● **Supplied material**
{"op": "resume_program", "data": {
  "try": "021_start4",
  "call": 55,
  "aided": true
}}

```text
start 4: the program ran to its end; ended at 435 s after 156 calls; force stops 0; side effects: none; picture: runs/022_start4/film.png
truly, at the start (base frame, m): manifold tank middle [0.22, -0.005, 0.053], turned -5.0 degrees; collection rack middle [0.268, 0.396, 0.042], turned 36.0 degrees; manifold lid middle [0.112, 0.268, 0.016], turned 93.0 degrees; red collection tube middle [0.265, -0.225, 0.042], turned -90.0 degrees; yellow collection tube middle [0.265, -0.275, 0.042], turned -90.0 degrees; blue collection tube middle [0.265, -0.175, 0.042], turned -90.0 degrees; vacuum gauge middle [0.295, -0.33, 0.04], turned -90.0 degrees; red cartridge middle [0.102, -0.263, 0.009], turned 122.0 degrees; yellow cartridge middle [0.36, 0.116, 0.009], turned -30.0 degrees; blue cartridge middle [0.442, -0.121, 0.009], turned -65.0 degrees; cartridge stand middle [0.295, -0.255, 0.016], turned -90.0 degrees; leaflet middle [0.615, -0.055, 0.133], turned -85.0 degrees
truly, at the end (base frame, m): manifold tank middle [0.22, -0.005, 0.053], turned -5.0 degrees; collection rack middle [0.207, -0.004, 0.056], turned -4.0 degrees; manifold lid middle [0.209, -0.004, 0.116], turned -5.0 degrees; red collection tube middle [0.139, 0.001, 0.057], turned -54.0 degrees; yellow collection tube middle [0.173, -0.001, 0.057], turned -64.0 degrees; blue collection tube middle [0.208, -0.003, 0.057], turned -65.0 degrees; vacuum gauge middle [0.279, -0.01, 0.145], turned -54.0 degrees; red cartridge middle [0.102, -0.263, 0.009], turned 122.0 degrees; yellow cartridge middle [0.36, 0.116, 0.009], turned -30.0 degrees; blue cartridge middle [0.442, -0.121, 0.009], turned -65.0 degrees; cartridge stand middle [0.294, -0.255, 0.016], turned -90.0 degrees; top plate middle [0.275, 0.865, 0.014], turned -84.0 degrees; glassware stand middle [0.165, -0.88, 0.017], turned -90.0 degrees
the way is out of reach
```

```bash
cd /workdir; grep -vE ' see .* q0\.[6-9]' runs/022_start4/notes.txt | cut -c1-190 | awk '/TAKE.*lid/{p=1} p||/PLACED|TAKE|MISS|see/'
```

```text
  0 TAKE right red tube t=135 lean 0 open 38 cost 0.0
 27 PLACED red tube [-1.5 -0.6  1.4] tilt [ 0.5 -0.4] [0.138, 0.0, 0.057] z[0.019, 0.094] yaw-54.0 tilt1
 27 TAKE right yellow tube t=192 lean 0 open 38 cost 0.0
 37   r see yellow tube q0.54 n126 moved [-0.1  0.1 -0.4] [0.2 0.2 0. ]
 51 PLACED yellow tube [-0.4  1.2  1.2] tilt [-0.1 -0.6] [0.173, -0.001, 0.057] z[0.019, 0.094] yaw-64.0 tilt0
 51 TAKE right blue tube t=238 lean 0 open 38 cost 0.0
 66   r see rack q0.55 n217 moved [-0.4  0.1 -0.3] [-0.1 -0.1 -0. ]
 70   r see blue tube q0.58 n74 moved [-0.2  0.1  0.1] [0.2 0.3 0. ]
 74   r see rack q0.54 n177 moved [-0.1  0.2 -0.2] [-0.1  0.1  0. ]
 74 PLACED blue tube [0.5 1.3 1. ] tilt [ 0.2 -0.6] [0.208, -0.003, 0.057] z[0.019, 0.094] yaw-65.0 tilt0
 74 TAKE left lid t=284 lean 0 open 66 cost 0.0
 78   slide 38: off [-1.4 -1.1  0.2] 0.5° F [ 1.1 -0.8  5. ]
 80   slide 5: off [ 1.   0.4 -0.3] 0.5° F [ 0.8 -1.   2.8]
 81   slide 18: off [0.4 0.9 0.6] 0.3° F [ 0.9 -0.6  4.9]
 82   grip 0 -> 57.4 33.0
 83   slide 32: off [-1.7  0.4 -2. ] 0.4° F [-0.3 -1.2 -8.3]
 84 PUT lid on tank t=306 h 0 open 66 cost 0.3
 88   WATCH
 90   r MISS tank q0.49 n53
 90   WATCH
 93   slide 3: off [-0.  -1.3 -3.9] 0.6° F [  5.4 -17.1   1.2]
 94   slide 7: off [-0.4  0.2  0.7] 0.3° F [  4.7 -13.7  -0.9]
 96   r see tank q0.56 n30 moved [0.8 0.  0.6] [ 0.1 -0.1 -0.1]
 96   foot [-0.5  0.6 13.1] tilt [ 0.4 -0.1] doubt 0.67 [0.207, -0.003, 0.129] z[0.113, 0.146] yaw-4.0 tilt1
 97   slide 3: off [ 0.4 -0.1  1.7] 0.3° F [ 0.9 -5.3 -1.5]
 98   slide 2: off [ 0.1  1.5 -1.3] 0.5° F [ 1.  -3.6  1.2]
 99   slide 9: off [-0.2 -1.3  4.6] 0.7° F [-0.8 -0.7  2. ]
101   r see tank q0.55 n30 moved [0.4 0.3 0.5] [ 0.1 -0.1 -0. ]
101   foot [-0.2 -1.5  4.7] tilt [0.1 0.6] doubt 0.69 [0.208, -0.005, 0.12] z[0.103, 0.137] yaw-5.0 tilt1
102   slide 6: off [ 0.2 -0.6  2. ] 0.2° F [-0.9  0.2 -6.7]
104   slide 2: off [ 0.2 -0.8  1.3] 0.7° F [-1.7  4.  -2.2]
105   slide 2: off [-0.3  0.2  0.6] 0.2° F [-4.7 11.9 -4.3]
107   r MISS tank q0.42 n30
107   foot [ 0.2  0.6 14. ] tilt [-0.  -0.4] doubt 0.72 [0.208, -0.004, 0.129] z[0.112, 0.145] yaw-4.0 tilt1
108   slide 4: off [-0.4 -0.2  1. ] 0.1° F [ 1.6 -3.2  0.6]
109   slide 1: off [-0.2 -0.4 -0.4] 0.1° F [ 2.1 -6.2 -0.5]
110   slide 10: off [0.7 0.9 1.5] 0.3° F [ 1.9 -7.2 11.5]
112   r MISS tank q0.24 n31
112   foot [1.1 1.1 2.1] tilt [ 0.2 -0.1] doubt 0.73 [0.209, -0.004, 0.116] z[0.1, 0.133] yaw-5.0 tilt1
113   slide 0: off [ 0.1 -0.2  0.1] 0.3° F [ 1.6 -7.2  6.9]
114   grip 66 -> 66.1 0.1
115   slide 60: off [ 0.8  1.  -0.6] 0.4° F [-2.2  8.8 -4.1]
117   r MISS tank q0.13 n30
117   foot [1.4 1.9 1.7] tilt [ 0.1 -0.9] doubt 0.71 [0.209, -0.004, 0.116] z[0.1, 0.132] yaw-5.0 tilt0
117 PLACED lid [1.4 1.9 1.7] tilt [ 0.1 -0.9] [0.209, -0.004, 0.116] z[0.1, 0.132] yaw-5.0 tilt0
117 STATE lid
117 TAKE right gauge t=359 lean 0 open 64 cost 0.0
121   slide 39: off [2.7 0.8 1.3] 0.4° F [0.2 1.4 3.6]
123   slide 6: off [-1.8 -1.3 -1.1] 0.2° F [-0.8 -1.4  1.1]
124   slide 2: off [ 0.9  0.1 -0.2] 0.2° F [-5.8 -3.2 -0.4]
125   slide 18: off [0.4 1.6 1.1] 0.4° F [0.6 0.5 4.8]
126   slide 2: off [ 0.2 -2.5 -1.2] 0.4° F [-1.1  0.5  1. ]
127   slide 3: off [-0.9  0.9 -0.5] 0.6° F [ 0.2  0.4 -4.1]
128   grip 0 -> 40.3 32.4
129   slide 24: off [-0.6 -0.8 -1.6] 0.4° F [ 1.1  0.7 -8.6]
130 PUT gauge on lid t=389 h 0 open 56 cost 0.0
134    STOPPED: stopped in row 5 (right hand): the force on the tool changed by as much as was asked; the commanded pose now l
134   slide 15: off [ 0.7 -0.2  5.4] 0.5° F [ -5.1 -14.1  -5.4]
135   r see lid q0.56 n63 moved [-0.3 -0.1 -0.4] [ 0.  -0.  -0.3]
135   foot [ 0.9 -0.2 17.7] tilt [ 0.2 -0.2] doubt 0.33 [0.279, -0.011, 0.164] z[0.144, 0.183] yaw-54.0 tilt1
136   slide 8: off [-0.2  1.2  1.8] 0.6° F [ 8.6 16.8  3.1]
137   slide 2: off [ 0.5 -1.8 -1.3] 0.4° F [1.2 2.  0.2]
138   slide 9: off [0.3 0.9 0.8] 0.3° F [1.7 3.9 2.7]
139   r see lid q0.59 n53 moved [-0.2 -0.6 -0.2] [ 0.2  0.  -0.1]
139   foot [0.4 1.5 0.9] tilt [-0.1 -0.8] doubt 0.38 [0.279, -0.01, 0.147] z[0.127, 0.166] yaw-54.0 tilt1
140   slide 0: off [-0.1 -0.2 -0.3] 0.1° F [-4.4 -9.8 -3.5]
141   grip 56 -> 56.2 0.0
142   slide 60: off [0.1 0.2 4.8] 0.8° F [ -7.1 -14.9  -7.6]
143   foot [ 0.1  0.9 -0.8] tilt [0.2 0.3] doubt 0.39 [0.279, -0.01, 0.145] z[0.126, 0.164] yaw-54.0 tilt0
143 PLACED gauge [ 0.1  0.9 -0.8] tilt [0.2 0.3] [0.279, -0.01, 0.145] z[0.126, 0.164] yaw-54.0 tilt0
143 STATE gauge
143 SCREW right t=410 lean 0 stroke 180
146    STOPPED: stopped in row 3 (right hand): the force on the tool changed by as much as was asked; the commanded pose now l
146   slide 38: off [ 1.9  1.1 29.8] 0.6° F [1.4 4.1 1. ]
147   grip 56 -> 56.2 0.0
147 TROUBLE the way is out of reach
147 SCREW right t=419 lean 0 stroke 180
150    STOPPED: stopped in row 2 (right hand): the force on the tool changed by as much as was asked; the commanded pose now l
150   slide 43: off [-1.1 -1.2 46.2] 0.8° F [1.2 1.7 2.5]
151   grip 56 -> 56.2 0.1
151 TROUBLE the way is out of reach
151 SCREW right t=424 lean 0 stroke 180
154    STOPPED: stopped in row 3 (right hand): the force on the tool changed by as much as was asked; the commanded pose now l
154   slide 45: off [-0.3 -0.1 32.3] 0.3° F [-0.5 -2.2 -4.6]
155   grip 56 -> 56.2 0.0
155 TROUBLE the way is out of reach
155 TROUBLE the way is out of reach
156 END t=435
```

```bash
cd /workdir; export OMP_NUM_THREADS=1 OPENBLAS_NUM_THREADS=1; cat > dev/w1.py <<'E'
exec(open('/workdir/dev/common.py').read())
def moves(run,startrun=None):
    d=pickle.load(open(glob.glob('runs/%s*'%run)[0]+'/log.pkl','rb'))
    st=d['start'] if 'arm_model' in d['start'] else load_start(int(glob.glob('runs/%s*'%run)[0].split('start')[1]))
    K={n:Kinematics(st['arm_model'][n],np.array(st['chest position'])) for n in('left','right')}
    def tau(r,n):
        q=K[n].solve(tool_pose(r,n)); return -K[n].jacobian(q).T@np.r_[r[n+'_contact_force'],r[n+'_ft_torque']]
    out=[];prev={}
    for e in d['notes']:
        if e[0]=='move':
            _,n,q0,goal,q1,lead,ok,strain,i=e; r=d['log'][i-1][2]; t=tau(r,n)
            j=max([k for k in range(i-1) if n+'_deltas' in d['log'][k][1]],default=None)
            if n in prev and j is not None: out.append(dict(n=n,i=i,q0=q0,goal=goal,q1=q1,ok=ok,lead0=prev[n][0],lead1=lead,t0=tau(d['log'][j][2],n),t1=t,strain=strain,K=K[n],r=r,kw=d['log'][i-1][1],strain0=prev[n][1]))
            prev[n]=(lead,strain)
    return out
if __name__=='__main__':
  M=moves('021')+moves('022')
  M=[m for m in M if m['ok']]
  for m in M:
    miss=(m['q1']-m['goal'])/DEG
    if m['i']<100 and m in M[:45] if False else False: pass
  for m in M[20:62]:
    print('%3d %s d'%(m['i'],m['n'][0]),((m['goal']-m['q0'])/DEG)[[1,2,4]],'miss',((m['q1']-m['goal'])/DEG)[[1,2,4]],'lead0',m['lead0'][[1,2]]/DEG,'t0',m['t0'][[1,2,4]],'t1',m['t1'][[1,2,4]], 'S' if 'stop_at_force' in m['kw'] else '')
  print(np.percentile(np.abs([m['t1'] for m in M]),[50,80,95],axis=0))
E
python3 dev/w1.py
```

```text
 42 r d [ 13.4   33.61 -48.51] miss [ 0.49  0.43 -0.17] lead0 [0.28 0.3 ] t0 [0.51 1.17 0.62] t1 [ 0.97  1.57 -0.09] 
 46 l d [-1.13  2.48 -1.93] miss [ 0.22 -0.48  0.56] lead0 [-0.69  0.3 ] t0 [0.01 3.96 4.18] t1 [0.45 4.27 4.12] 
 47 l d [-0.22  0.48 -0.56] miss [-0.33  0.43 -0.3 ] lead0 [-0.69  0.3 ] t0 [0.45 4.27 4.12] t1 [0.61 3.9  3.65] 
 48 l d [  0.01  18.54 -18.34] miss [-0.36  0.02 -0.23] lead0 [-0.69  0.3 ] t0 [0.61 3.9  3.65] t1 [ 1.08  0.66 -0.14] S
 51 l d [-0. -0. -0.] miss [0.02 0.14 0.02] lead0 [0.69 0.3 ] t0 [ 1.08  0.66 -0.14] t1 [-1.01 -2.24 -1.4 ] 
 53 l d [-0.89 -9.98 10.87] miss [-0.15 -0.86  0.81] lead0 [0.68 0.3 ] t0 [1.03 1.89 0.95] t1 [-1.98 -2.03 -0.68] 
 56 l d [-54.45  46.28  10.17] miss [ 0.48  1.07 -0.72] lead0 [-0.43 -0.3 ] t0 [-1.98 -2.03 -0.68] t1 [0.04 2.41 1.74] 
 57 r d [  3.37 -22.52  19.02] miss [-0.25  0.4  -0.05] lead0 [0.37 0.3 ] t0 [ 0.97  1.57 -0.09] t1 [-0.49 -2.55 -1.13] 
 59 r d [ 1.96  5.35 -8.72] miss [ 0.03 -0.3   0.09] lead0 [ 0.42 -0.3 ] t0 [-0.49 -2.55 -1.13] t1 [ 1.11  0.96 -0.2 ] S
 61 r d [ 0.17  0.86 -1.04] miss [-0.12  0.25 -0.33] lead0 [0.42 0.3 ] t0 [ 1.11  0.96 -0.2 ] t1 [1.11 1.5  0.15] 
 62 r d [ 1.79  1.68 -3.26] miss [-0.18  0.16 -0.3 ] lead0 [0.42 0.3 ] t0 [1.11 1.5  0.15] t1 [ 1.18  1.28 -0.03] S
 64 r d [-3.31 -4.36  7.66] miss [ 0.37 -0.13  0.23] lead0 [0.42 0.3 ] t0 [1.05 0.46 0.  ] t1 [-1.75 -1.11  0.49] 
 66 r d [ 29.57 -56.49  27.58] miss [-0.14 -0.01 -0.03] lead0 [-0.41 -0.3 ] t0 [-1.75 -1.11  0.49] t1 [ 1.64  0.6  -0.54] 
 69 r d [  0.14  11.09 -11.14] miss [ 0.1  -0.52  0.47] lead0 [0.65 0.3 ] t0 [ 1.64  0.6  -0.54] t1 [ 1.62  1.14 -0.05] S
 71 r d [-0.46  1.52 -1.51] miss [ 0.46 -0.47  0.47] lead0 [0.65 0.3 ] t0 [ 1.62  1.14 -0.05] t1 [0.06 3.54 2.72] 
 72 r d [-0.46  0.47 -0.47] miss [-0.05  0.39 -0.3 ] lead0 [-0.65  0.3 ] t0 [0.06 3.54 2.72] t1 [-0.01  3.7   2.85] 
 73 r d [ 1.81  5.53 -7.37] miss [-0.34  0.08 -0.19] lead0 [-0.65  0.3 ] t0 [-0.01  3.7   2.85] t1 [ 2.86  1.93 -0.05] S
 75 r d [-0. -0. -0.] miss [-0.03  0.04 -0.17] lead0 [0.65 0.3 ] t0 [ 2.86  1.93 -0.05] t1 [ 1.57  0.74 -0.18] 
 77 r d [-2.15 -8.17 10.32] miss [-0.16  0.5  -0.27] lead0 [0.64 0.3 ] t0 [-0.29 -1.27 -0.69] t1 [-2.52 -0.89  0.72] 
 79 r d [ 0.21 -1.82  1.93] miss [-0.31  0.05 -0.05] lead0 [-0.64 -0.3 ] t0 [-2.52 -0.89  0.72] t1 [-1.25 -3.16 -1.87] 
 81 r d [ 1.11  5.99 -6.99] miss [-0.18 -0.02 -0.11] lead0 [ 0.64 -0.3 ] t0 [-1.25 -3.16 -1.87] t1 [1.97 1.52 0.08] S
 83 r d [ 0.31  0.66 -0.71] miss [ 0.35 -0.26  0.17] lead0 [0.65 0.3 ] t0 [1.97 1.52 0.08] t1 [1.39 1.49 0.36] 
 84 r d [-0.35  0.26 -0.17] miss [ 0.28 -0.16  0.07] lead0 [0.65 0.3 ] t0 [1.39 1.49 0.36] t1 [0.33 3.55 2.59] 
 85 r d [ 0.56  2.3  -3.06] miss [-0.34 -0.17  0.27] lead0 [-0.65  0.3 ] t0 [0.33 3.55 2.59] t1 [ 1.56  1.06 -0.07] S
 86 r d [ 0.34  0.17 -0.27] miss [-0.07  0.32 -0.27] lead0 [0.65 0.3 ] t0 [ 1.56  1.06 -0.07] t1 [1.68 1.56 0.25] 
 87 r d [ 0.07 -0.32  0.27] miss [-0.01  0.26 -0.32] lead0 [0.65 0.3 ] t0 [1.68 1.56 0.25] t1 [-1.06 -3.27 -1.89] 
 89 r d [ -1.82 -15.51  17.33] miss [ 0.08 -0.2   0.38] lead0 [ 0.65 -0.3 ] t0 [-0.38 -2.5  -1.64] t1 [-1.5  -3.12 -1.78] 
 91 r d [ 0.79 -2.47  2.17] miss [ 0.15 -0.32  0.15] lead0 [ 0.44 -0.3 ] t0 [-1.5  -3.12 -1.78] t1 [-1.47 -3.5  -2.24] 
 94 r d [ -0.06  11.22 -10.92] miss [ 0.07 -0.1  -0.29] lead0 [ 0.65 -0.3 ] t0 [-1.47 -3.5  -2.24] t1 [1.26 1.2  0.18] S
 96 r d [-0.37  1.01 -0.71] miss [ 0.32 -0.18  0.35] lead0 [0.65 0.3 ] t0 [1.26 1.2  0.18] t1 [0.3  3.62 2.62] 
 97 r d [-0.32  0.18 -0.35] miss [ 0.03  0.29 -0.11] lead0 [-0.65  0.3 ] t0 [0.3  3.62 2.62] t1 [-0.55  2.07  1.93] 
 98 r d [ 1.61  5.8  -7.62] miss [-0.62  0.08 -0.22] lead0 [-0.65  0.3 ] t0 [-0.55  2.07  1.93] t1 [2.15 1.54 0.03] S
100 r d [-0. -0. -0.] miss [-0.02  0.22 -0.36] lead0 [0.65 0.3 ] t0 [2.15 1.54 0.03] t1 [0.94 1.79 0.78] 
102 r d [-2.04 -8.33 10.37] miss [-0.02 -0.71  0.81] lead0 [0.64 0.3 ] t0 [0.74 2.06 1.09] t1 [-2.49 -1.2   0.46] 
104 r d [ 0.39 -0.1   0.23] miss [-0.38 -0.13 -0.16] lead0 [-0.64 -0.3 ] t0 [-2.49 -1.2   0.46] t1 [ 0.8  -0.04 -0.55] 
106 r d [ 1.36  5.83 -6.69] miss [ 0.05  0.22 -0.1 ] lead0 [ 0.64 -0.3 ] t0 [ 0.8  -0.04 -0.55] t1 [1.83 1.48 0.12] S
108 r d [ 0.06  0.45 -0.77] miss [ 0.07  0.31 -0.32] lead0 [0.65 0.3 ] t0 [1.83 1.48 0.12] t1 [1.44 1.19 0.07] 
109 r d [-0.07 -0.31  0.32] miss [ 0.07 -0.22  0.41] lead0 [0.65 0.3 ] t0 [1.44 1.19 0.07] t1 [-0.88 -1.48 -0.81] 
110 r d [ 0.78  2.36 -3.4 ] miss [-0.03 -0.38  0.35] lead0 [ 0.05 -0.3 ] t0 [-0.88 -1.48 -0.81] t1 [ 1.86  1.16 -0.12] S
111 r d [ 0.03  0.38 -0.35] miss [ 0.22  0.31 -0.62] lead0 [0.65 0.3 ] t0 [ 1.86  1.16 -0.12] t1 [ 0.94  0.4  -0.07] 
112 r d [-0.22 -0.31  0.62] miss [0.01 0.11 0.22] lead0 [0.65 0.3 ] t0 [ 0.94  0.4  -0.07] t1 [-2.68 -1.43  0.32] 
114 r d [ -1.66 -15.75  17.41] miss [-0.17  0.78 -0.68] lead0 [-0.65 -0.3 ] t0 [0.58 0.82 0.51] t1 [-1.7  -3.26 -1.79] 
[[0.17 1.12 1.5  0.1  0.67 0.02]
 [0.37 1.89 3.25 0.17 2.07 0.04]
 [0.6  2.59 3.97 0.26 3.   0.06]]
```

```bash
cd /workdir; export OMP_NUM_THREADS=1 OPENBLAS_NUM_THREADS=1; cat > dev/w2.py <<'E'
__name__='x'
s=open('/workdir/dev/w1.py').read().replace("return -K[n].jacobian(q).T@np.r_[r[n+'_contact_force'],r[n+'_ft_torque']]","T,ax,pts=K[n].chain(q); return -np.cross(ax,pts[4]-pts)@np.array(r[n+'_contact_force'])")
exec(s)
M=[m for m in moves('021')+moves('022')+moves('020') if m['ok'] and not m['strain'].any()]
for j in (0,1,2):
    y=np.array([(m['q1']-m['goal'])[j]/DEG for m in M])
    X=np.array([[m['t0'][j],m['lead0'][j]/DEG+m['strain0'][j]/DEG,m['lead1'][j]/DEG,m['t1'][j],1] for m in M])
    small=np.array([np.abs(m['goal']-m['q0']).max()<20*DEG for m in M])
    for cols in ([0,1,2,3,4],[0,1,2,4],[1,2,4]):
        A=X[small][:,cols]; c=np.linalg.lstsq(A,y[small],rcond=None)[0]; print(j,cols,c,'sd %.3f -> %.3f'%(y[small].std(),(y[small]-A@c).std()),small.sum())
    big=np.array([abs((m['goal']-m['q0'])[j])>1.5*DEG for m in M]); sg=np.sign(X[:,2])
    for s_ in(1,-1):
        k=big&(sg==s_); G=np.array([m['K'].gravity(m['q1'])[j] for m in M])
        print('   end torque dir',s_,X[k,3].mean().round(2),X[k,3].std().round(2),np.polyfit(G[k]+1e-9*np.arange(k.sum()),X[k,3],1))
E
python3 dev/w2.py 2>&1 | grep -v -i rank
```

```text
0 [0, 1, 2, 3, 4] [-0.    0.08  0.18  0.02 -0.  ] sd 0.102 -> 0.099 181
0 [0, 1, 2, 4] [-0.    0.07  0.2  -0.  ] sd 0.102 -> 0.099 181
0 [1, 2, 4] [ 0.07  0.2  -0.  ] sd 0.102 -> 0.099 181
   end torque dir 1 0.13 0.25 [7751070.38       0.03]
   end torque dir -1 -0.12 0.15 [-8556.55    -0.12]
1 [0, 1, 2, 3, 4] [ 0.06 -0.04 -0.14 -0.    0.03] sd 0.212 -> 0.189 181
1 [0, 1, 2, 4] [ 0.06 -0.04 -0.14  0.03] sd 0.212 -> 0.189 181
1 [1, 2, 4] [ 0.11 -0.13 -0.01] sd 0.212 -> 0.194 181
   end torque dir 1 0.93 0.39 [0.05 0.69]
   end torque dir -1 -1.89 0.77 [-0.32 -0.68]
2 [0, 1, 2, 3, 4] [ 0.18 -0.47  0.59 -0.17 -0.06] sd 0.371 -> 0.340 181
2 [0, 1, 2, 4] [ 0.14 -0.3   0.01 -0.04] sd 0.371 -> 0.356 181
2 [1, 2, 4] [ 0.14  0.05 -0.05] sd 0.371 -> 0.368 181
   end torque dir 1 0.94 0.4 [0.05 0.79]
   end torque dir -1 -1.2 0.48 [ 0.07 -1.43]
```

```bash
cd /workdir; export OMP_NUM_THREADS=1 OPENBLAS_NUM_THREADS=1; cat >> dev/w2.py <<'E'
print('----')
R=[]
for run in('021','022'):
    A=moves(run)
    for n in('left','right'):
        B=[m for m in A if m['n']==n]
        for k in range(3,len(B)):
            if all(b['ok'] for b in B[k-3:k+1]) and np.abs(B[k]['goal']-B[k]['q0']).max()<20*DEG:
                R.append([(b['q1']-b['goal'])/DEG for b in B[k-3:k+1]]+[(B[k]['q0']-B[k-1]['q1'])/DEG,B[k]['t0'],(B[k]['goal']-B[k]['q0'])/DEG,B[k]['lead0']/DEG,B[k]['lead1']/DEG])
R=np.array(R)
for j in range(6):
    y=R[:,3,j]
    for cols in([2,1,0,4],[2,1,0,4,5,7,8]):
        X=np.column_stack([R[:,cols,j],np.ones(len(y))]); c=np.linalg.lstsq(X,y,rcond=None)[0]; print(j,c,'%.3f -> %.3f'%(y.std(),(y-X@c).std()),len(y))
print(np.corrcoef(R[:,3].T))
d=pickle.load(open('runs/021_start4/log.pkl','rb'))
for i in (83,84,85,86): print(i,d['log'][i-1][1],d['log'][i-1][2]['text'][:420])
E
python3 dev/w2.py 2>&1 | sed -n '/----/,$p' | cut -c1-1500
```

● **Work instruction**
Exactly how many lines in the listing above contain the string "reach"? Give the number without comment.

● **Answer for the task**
5